My husband took a highly unusual day off from his work as a freedom fighter (he’s a Public Defender) today so that we could go fishing and he could take his mind off his 50 open cases. It was an exceptional Wednesday for me, as well, to spend a weekday together fishing, instead of facing my most rigorous home chores of the week. After nearly five hours’ fishing, my husband helped me with my Wednesday chores.
We fished along the Grande Ronde, moving upstream and downstream, casting our lines in and around its rapids. Uncharacteristically we didn’t catch a single fish, but lost two flies and three lures between us trying. This time it wasn’t big fish absconding with our gear, but rock snags.

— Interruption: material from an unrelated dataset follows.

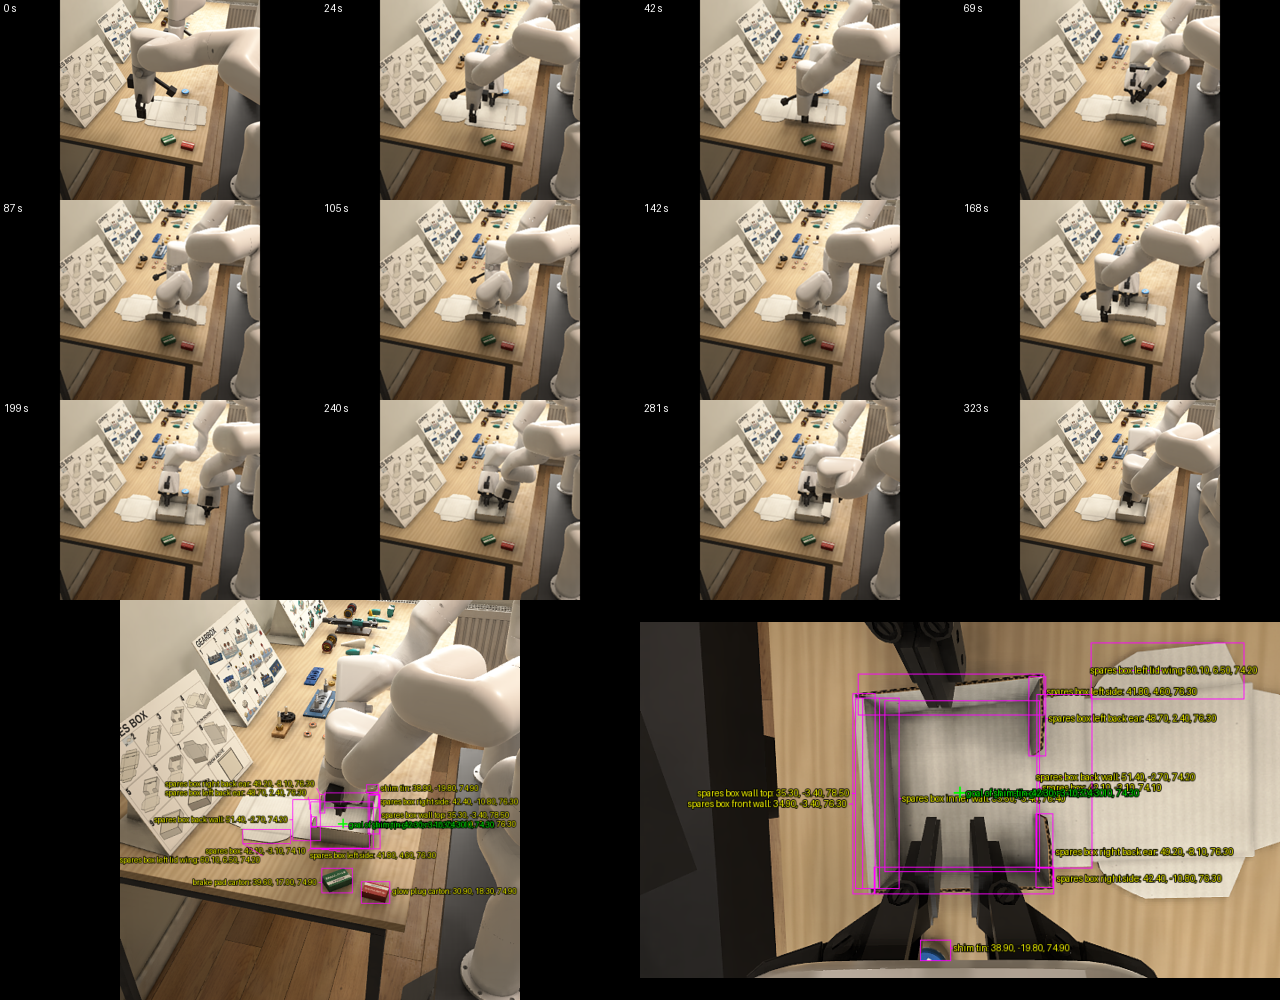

Our lost gear didn’t matter, and neither did not catching fish; we have plenty put up in canning jars. Our time fishing was wonderful, despite coming home with an empty fish cooler. We spent most of a day with a beautiful river all to ourselves, with spectacular canyon scenery around us, and an absence of noise. We both made several hundred casts into the rapids, and not one of them was fruitless, even if we donated a few lures to the rocks.
My thought, as I cast as far as I could, over and over, seemed trite, but nonetheless true. Casting into the rapids is what life is supposed to be. You reach as far as you possibly can, with hope and aspiration. You may gain, lose, or stay even, but you keep casting. Rapids are a kinetic force; you must be kinetic if you desire their bounty. I like to fish, and I especially like to catch fish. But even if I don’t catch a single fish, I like interacting with the river, always with hope in my heart of sharing its bounty. And having hope is its own reward.
We ate our lunch here today.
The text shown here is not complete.